Объективный анализ документов, связанных с аварией, был выполнен в МНТЦ «Укрытие» НАНУ (сегодня ИПБ АЭС — Институт проблем безопасности АЭС НАНУ). Это работа напоминала восстановление разрушенной художественной мозаики по отдельным ее фрагментам. На первом этапе, руководствуясь академическими принципами анализа и законами физики реакторов, удалось отделить сомнительные факты и прямой фальсификат от правдивых сведений. А затем, с цифрами в руках, показать, что непосредственной причиной чернобыльской аварии стали непрофессиональные действия персонала, которые привели реактор в неуправляемое состояние.

Можно перечислить десятки различных процессов, которые в таких условиях могли спровоцировать разгон реактора. Среди них следует указать и такие, которые вообще не были подконтрольны персоналу. Далее, скорее всего, увлекшись проведением многообещающего электротехнического эксперимента, персонал сперва «просмотрел» начало неуправляемой цепной реакции, а затем «задержался» с ручным вводом защиты. Эта «задержка» и позволила реактору перейти на мгновенные нейтроны.

А «неотключаемая» (теоретически) автоматическая аварийная защита реактора четвертого блока по мощности и скорости нарастания мощности не сработала, так как ранее была отключена персоналом же, как бы это помягче выразиться, «нештатными средствами». Об этом важнейшем обстоятельстве, ранее упорно замалчивавшемся минэнерговской номенклатурой, в одном из своих интервью официально сообщил бывший российский «атомный» министр А. Ю. Румянцев:

«Поднять его (реактор) на большую мощность мешала работа защиты. Тогда оперативный персонал заблокировал ее действие, одни кнопки расклинив, другие заклеив скотчем».

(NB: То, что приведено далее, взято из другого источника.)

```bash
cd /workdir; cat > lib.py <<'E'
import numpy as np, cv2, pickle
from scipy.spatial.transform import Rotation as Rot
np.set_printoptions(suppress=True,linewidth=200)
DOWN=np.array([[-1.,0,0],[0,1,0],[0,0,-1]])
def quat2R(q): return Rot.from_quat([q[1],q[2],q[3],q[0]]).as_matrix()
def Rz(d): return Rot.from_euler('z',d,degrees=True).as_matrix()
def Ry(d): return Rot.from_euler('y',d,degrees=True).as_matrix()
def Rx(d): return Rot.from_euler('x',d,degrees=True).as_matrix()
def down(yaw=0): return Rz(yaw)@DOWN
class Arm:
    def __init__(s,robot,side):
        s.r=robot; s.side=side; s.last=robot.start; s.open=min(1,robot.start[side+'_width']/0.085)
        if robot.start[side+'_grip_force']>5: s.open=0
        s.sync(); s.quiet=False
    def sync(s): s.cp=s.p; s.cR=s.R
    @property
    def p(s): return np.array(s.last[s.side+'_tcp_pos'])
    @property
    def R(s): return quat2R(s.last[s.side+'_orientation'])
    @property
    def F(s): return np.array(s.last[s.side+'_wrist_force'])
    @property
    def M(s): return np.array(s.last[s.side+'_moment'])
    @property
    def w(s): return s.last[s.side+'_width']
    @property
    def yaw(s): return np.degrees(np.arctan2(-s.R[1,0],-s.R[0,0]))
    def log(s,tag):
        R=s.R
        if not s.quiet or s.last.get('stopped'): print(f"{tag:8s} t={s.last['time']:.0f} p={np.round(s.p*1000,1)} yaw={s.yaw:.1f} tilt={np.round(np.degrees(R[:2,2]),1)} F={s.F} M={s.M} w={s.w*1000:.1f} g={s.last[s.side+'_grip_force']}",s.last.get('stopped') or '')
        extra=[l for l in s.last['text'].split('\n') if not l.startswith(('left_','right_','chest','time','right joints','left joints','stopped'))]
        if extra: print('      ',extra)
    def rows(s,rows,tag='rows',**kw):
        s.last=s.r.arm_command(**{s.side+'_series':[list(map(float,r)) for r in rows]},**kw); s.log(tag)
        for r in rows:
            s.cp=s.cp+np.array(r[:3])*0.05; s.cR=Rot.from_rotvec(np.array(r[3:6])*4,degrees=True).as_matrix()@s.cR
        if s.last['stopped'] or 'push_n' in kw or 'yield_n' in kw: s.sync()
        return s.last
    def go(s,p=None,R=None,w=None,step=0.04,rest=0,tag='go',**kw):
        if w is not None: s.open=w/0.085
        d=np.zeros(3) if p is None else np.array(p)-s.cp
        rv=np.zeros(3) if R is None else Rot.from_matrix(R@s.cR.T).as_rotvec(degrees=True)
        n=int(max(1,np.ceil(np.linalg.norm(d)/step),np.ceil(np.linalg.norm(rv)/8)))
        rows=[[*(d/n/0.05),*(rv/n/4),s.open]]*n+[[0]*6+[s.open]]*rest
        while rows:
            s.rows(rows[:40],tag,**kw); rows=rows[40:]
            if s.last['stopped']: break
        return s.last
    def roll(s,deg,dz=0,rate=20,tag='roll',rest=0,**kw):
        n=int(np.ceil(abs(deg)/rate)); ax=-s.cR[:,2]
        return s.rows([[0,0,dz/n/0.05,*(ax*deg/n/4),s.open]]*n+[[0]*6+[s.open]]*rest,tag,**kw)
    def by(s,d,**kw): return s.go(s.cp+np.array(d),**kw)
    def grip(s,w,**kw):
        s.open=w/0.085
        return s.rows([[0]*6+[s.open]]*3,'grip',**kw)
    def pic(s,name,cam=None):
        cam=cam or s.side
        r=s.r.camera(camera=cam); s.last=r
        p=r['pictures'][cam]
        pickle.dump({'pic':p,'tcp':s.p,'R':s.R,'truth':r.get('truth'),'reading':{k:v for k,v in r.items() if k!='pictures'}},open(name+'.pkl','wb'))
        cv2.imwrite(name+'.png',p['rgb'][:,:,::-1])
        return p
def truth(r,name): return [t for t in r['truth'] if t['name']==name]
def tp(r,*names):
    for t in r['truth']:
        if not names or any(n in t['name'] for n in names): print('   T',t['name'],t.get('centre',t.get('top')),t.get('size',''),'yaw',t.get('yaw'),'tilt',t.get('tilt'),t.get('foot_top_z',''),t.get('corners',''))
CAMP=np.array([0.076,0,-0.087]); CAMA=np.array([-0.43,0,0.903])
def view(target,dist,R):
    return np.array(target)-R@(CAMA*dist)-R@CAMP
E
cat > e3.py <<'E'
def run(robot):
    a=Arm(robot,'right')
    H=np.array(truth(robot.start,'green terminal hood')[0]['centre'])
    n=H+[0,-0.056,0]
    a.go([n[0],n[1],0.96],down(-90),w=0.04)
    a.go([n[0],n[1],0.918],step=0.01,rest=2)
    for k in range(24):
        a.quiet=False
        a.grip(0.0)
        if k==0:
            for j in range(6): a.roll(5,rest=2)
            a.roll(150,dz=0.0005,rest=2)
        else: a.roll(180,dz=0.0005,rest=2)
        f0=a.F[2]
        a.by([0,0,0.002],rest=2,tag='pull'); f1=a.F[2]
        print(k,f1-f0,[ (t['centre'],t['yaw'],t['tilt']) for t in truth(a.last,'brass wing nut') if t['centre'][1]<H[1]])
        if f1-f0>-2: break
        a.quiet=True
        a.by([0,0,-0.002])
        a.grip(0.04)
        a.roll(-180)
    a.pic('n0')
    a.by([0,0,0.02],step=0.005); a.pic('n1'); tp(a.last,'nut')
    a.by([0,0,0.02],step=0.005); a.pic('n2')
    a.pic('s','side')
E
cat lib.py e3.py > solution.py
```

Ну и ну! Такое, скажем прямо, уголовно наказуемое обращение с реактором его создателям не могло присниться даже в страшном сне. Интервью бывшего атомного министра поставило последнюю точку в этой многолетней проблеме.

Зная все это, просто разводишь руками от удивления, когда снова и снова смотришь передачи или читаешь статьи, в которых авторы пытаются изобразить бывшую дирекцию Чернобыльской АЭС невинными жертвами.

Говорят, нашлись люди, которые подавали в Верховную Раду Украины предложение об их полной судебной реабилитации. Трудно придумать большее глумление над здравым смыслом и морально-этическими нормами, принятыми в атомной отрасли.

Б.И.Горбачев — с.н.с. Института проблем безопасности атомных электростанций НАНУ, к.физ.-мат. наук «Бюллетень по атомной энергии», февраль 2006 г.